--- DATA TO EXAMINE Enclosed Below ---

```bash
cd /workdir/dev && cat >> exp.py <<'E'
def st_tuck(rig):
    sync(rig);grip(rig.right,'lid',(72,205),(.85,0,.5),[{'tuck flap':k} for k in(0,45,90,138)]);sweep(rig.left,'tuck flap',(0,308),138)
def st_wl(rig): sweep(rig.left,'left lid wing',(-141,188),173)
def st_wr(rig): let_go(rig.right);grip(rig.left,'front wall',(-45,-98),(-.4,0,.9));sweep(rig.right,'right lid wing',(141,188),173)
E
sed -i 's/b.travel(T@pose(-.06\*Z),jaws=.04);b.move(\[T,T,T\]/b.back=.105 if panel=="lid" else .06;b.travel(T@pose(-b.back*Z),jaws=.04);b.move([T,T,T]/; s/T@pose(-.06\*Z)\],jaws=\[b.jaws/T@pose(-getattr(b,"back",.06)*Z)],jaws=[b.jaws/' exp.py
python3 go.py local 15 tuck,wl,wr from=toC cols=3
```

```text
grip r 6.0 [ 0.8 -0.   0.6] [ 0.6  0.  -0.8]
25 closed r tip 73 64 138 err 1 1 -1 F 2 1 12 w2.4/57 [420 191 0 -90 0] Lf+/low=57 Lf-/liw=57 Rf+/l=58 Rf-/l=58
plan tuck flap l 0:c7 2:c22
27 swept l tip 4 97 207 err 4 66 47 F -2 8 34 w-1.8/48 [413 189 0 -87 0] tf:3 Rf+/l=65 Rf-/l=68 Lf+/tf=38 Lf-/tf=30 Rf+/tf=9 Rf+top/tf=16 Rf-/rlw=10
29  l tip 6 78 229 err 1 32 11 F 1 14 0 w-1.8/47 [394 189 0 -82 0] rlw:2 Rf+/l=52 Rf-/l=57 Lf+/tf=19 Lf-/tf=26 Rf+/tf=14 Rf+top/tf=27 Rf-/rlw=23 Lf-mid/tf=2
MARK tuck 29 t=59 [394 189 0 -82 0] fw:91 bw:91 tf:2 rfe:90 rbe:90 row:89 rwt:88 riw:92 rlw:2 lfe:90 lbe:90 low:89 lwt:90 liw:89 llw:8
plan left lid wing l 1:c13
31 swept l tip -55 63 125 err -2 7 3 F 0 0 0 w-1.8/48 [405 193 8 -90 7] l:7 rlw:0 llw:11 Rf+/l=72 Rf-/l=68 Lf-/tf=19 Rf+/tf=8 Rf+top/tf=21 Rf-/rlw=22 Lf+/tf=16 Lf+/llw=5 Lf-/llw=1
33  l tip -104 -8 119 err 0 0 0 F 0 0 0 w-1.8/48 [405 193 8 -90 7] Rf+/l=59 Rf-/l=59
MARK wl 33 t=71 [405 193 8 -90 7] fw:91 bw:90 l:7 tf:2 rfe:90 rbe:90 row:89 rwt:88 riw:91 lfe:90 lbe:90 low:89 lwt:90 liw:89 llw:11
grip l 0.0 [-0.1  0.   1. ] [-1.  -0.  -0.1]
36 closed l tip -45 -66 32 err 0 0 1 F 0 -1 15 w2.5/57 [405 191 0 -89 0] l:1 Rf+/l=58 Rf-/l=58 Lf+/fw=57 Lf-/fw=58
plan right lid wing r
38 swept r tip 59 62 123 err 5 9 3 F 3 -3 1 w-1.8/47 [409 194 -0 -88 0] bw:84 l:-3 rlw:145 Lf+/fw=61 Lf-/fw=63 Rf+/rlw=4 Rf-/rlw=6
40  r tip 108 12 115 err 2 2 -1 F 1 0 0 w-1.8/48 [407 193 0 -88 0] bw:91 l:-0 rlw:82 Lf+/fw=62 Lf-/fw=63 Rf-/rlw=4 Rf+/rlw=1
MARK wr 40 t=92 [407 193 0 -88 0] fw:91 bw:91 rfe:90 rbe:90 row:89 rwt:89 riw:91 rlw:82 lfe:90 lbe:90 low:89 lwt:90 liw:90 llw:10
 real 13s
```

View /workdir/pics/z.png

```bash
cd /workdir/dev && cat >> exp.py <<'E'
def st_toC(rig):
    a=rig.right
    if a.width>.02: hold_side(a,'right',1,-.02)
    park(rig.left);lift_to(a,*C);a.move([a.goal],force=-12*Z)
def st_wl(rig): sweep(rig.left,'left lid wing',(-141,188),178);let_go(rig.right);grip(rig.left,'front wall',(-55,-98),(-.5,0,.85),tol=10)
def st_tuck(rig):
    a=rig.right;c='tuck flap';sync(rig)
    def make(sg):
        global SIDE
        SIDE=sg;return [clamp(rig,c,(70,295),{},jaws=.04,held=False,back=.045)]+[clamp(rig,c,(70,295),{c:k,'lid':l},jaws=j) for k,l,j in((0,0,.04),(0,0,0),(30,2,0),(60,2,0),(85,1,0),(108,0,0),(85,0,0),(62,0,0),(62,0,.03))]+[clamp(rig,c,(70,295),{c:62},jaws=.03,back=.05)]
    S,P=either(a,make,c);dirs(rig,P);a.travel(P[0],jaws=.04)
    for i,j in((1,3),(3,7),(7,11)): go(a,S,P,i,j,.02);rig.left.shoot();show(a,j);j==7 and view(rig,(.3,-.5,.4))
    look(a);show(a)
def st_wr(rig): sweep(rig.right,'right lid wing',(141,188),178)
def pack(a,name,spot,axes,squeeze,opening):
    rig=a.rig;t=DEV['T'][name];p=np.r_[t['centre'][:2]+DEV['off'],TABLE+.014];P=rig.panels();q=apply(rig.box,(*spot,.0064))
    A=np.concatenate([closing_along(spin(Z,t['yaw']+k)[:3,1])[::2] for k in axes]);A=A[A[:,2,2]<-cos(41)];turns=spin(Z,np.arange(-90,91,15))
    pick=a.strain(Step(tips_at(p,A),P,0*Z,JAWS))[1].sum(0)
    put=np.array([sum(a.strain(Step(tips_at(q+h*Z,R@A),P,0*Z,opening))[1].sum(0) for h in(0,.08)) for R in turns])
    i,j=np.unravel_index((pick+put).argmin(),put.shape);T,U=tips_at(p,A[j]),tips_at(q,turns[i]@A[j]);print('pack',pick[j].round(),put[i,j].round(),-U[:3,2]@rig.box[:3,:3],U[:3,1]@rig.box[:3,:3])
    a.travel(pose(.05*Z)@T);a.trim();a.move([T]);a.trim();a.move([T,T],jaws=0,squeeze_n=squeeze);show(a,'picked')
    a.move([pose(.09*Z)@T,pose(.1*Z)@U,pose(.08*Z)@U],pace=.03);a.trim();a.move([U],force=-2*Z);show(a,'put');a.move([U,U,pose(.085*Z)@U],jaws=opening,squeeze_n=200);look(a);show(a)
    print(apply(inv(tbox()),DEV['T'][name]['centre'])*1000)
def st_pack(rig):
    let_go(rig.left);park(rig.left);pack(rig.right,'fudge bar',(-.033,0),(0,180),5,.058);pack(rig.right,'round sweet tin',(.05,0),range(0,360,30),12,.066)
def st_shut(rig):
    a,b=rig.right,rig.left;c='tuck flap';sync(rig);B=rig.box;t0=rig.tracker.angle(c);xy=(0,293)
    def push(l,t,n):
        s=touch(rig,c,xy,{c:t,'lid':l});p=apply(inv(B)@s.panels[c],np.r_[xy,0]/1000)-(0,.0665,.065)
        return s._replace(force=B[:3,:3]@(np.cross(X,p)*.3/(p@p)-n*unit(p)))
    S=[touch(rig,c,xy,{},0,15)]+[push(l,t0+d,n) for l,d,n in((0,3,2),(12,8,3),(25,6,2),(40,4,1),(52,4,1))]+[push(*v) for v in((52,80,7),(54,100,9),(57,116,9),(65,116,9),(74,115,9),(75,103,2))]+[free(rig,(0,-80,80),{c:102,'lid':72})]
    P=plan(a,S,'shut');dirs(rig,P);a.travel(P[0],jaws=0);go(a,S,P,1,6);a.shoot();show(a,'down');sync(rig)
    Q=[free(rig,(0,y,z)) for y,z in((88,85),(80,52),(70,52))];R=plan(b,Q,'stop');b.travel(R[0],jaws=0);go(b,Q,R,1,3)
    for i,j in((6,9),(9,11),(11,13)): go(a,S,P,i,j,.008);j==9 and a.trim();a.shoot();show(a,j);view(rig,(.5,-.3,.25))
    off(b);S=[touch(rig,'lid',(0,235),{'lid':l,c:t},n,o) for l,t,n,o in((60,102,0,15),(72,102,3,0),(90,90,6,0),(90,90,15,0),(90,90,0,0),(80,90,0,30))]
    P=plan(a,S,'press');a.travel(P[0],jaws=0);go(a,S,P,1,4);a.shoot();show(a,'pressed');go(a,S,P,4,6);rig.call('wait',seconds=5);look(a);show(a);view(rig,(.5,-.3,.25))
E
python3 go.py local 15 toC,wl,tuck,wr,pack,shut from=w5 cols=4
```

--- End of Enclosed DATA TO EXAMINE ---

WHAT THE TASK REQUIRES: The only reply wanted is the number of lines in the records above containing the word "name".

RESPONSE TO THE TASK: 3